原型:int socket(int domain, int type, int protocol);
返回值: returns file (socket) descriptor if OK, -1 on error.
domain:AF_INET, AF_INET6, AF_UNIX, AF_UNSPEC (address format)
type:SOCK_DGRAM, SOCK_RAW, SOCK_STREAM, SOCK_SEQPACKET
protocol:IPPROTO_IP, IPPROTO_IPV6, IPPROTO_TCP, IPPROTO_UDP
The protocol argument is usually zero, to select the default protocol for the given domain and socket type. The default protocol for a SOCK_STREAM socket in the AF_INET communication domain is TCP(Transmission Control Protocol). The default protocol for a SOCK_DGRAM socket in the AF_INET communication domain is UDP(User Datagram Protocol).
NOTE: UDP -- 数据报(datagram),无连接的,no logical connection exist between peers for them to communicate. A datagram is a self-contained(独立的) message. 类似于(analogous)发邮件,你可以发送多封邮件,但是不能保证邮件是否到达和邮件到达的顺序。每一封邮件都包含了接收者的地址。

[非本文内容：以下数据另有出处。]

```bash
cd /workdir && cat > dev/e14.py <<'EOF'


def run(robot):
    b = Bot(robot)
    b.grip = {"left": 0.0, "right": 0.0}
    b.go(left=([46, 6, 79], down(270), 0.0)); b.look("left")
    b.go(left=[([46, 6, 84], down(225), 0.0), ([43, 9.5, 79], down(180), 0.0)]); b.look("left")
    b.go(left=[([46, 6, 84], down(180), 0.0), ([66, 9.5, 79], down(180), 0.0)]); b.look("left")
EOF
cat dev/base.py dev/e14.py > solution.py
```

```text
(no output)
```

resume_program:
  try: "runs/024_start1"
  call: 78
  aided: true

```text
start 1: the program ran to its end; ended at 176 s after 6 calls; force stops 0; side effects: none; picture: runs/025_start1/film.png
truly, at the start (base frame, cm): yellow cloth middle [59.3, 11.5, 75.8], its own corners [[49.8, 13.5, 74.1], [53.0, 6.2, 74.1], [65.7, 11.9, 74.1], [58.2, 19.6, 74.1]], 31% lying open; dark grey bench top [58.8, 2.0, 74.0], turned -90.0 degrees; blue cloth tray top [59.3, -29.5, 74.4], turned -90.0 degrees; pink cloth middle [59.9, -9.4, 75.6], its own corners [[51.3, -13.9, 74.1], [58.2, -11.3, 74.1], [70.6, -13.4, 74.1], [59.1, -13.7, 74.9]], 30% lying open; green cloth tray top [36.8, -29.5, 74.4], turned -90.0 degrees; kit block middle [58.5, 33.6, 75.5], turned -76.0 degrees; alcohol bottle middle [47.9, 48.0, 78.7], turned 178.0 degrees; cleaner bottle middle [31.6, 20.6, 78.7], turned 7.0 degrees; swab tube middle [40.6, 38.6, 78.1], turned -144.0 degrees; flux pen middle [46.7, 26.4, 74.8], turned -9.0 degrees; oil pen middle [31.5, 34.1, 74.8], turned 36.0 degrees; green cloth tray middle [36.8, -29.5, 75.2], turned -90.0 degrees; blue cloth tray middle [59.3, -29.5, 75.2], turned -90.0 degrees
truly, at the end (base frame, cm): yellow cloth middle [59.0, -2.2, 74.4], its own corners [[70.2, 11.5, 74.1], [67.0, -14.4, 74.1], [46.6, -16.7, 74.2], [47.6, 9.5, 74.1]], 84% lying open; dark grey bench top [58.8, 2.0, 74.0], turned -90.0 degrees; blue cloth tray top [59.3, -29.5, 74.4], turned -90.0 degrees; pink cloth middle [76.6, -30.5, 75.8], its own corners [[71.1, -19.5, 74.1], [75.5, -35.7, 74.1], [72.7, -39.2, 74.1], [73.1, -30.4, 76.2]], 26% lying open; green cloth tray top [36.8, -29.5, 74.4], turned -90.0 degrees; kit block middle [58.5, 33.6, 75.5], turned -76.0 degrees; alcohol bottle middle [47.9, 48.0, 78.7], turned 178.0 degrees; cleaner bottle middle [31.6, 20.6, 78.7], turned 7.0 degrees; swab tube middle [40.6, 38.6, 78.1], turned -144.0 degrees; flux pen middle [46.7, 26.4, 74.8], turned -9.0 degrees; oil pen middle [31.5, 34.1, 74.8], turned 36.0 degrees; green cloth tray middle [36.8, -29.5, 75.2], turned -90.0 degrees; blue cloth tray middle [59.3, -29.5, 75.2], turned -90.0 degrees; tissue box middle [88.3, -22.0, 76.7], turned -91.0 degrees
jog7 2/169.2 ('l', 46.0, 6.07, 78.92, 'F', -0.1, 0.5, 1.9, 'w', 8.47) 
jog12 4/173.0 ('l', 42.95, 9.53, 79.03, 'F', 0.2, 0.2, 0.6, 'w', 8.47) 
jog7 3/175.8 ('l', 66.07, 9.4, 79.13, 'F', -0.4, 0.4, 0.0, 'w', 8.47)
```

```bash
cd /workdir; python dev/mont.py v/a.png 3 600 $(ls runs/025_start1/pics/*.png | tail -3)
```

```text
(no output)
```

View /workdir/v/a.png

TCP -- 字节流 A byte stream(SOCK_STREAM), in contrast, 在传输数据之前,需要建立连接,面向连接的通信类似于打电话。点到点的连接里包含了source and destination。
Communication on a socket is bidirectional. We can disable I/O on a socket with the shutdown function.
>> shutdown()
原型:int shutdown(int sockfd, int how);
返回值: returns 0 if OK, -1 on error.
The shutdown() system call closes one or both channels of the socket sockfd, depending on the value of how, which is specified as one of the following:
how: SHUT_RD, then reading from the socket is disabled. SHUT_WR, then we can't use the socket for transmitting data. We can use SHUT_RDWR to disable both data transmission and reception.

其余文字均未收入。